Treat chefs with kindness and love
Plan the menu, find the recipes, secure the food, arrange the order, prep the vegetables, assign the tasks, make the food, heat the food, cool the food, work out the timing, design each dish, serve each item, worry about what others thought, clean up all by youself. Oh busboy, holiday dinners. How did we do it? So much planning, so much to do and feeling so unappreciated!
Last week I took down the last wreath, getting it down before Valentine’s Day, and settled down to the finale of my favorite chef show. Watching this finale was like watching a rerun of my holidays.
It occurred to me that the activities that wear me out are repeated over and over every day by the restaurant cook. In the past I have been exhausted, sitting on the couch and feeling unappreciated, when I only prepared food for 15. I wonder how those chefs do it.
Chefs today are the media darlings. We love to watch them. We want to be them, be like them, cook like them, but do we really want to work like them?

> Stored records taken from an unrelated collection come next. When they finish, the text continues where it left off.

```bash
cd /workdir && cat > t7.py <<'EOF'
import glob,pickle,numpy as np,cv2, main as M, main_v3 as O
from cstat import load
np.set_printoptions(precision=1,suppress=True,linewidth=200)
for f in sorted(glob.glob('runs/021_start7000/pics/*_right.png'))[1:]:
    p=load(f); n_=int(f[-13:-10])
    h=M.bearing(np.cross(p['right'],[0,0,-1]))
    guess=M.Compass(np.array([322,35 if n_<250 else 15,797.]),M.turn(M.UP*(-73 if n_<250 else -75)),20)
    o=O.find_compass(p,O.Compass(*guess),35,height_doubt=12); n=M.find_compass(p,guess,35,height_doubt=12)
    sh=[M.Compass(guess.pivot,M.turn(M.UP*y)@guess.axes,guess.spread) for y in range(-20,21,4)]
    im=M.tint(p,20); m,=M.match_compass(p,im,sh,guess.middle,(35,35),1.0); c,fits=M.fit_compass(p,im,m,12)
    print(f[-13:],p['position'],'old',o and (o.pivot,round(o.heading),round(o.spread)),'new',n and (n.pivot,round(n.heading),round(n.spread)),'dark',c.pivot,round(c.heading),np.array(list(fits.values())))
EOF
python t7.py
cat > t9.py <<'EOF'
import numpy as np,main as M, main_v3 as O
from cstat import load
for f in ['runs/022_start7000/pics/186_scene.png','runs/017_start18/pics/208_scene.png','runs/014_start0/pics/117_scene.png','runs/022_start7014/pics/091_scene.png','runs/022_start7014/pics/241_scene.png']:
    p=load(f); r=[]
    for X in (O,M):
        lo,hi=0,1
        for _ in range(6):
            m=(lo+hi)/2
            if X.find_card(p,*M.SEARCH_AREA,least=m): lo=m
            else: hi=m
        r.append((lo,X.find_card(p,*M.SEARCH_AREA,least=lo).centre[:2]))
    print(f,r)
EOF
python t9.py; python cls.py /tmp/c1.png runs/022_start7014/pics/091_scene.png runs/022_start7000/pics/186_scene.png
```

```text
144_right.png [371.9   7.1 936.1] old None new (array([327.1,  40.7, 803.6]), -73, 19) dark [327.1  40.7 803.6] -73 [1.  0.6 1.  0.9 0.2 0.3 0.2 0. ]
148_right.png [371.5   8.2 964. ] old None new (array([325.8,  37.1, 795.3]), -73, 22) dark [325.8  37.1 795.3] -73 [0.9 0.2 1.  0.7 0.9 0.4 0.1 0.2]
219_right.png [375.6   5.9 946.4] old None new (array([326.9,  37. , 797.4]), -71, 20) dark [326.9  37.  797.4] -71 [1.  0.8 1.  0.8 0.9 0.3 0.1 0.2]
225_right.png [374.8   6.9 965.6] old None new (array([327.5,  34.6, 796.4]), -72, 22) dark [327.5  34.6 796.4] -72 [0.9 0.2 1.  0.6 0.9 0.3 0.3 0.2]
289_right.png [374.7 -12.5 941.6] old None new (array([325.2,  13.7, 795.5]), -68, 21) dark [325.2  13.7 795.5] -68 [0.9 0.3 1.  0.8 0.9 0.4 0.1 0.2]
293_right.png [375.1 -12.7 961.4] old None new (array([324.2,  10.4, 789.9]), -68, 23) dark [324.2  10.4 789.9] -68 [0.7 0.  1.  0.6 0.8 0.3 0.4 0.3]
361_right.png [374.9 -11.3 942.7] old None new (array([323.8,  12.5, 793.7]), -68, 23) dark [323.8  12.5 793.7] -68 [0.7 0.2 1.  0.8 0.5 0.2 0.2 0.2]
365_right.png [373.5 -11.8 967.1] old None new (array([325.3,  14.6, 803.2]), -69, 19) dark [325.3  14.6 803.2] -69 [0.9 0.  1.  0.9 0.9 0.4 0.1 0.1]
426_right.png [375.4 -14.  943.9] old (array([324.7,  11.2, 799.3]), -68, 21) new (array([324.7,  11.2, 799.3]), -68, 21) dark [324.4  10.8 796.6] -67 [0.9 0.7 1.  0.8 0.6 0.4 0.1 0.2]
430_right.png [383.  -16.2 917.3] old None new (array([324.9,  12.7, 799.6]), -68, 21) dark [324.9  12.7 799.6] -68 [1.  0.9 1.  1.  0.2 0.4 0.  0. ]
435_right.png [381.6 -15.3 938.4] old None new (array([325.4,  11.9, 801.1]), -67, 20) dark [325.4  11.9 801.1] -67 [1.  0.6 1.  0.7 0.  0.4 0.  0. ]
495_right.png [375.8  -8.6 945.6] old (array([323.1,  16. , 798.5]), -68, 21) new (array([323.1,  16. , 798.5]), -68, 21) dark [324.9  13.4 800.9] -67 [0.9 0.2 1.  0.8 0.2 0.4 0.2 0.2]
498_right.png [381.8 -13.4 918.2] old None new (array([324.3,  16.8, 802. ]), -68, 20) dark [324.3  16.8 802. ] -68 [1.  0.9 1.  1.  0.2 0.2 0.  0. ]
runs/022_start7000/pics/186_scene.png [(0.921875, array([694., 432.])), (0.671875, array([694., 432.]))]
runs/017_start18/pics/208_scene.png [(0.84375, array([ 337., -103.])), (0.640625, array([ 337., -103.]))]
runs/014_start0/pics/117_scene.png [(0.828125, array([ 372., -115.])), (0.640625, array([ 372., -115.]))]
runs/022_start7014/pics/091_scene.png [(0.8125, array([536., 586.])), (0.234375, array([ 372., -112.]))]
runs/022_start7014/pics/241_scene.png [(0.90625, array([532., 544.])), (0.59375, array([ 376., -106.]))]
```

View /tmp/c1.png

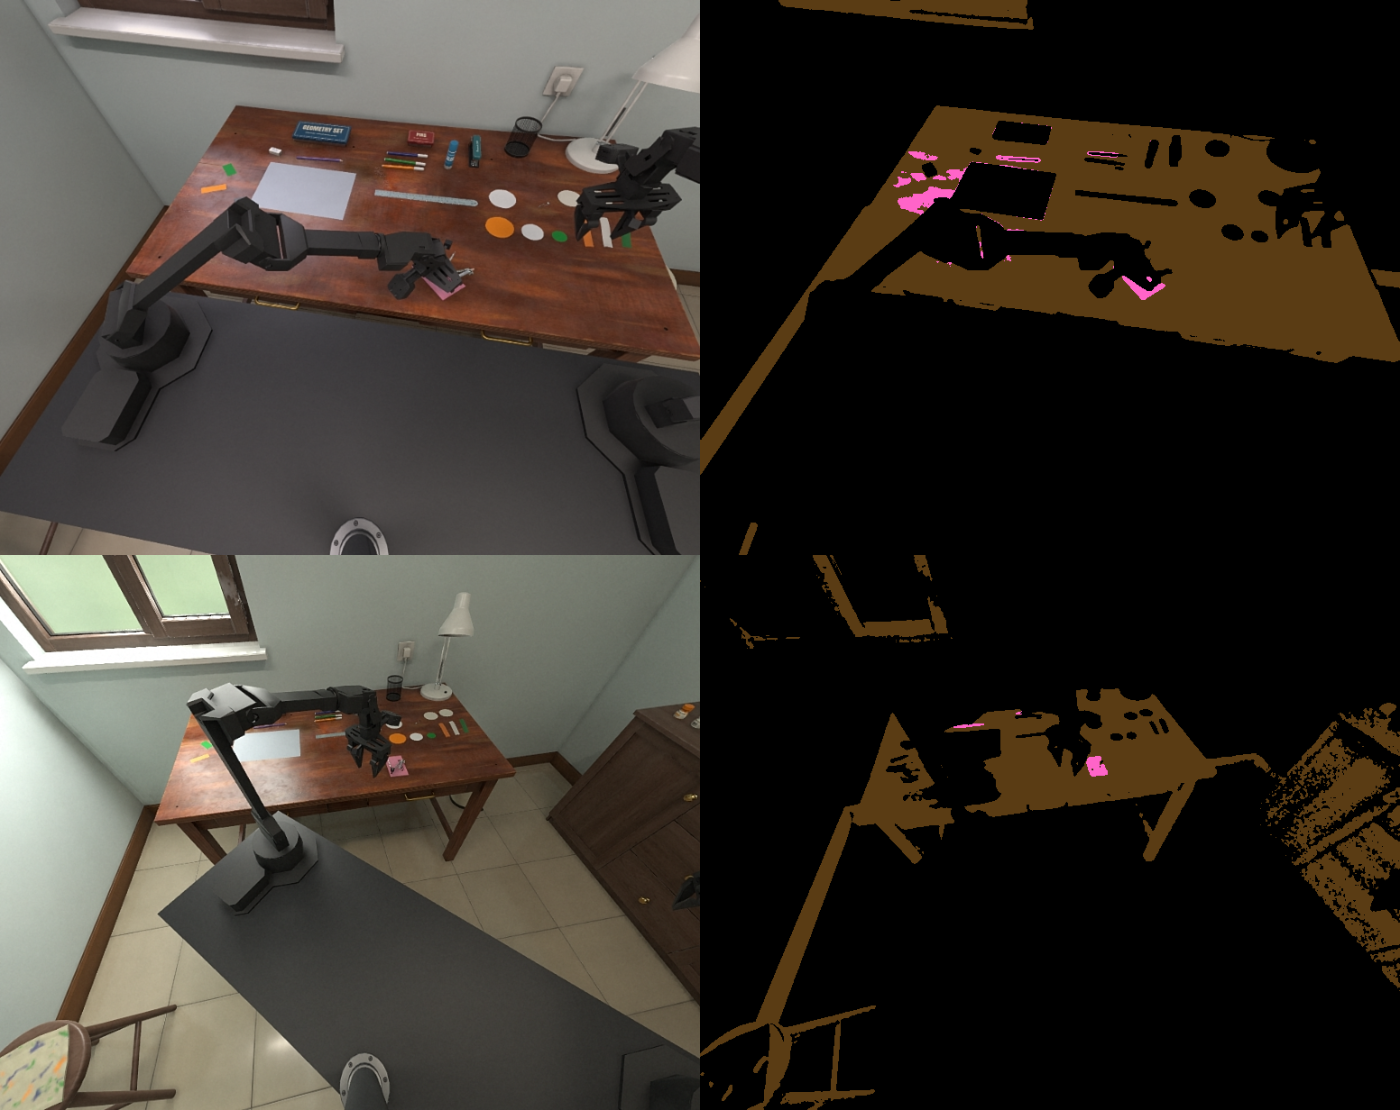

After the glory and the title, the job returns the very next day. Being a chef, an executive chef, a sous chef or a cook has its challenges. Chefs are prone to burnout and I don’t wonder why. Burnout is the term for the experience of long-term exhaustion and diminished interest, especially in one’s career. Try performing Thanksgiving dinner 366 days a year.
One of the perils of the profession is the long hours. If one person is the single chef in a restaurant, or if one person owns the restaurant, that person is velcroed to the frying pan. One wife of a chef explained it this way: “My chef husband works half days, 12 noon to 12 midnight.” A chef works when the rest of the world is off – holidays, weekends, and nights. It’s a lonely job.
There can be a lot of tension in a kitchen. During busy times, the speed of the work is inconsistent. There are very busy times followed by boring or tedious tasks.
The job can be hazardous to the health. Most chefs have scars from cuts and burns. Standing all day is not good for the lower back, hips and knees, to say nothing about what tasting food all day does to the arteries.
Restaurants work on a tight profit margin so chefs are under a lot of pressure to make things work. The chef deals with a lot of variables: large customer counts, small customer counts, inconsistent tastes, lack of control over delivery times, late orders, missed items, inadequate staff.
Phew, what can we do to keep our good chefs happy?
Restaurants can encourage the chef to visit the customer during meals. Like all of us, chefs have egos that need attention.
They can encourage the chef to take continuing education at a culinary school. This will allow him or her to mingle with colleagues and stimulate his or her professional skills.
They can encourage the chef to get cross-training in management and finance so they understand their position and thus lower stress. They can include the chef in all planning. This means the waitstaff meetings, the pre-meal meeting, the purchasing, the marketing, even the design of the kithen.
The restaurant can make sure the chef has enough breaks and provide them a place to take a break, especially a place to sit down. Even a 10-minute respite at a designated outdoor spot can improve attitude.
Help the chef find an outlet. Pay for an oil painting class or maybe kick-boxing. Some chefs write books; some do demonstrations for the customers.
Restaurants can encourage chefs to participate in such events as the Soroptimist Celebrity Chef Dinner, April 7 at the Holiday Inn, so chefs have a chance to fraternize with friends and promote their culinary skills.
The customer (that’s you) can keep our chefs happy by treating them with love and kindness.
The customer can “vote” for the chef by visitng his or her restaurant often and spreading the word about how much they like specific foods.
Customers also can support their chefs by visiting them at the Celebrity Chef Dinner and telling them how much they like their marvelous food.
Anita Ala Carte will support these chefs by interviewing them and including them in articles called “Meet the Chefs” over the next few weeks.
Oh busboy, there is nothing quite like being a great chef, a dedicated soul doing what they love, and with a little TLC, they will stay that way.